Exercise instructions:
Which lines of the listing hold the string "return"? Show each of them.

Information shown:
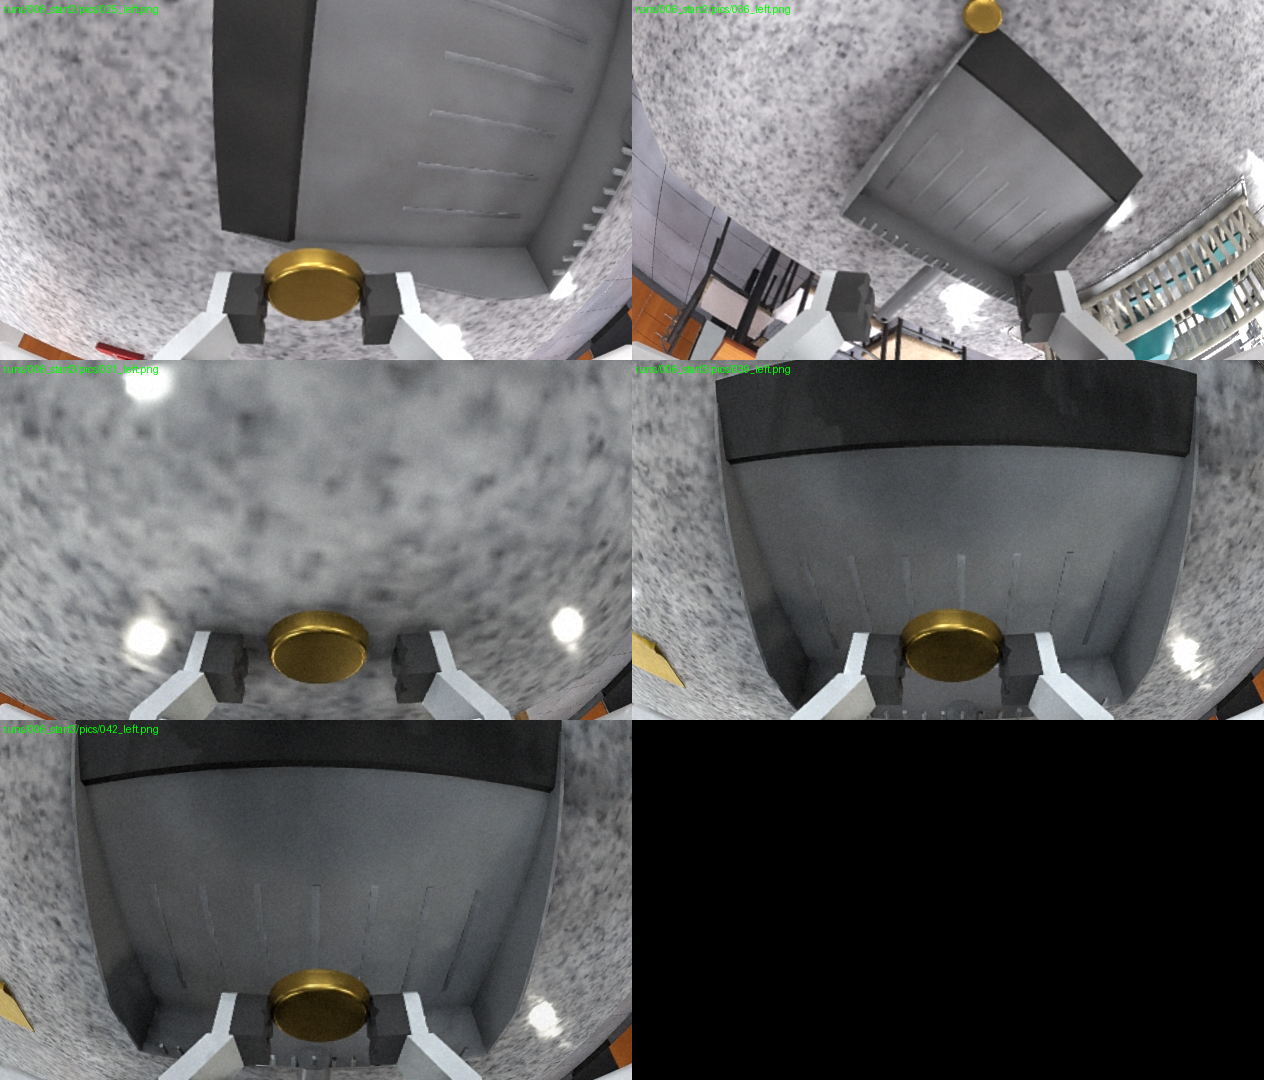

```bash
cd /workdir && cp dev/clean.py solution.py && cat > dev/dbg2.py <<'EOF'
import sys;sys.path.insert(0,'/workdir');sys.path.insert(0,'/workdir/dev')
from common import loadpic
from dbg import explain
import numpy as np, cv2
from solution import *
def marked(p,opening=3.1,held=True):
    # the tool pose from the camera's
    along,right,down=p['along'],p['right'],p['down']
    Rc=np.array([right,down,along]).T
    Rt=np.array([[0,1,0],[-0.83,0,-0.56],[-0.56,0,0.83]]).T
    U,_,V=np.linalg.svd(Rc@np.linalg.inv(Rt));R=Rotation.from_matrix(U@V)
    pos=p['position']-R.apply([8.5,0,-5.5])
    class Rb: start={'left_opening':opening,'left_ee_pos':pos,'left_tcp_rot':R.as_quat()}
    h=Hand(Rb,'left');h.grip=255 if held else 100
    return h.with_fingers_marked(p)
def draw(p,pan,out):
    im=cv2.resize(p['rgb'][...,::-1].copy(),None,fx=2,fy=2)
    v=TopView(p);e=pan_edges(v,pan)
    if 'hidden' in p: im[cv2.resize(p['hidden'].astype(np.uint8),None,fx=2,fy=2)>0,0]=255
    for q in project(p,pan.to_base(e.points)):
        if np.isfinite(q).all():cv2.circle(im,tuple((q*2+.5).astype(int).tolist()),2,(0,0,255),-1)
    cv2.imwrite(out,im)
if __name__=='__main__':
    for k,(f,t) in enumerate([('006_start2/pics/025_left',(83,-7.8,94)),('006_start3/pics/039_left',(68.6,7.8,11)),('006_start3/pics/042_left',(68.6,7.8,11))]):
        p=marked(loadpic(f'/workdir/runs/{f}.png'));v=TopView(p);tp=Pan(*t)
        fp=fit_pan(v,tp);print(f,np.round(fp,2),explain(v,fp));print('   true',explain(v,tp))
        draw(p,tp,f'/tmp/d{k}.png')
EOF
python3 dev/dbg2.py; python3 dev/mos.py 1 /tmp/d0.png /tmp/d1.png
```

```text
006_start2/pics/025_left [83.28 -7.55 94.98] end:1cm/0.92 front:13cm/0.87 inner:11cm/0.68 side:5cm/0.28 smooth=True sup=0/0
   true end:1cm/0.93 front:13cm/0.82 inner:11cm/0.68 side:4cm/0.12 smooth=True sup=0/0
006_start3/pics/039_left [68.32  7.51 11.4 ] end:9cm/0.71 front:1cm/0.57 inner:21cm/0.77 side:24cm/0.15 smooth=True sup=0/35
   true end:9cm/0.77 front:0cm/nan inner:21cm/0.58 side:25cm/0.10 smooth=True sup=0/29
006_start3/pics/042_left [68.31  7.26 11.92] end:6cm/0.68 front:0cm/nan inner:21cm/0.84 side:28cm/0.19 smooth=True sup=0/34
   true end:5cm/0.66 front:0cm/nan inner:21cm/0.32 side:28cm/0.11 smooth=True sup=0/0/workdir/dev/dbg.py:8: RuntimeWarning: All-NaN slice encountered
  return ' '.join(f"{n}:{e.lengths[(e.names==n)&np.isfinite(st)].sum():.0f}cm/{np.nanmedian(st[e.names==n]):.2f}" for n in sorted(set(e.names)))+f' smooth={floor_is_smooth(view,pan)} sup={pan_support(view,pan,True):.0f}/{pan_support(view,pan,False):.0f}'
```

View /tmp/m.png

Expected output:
    return h.with_fingers_marked(p)
  return ' '.join(f"{n}:{e.lengths[(e.names==n)&np.isfinite(st)].sum():.0f}cm/{np.nanmedian(st[e.names==n]):.2f}" for n in sorted(set(e.names)))+f' smooth={floor_is_smooth(view,pan)} sup={pan_support(view,pan,True):.0f}/{pan_support(view,pan,False):.0f}'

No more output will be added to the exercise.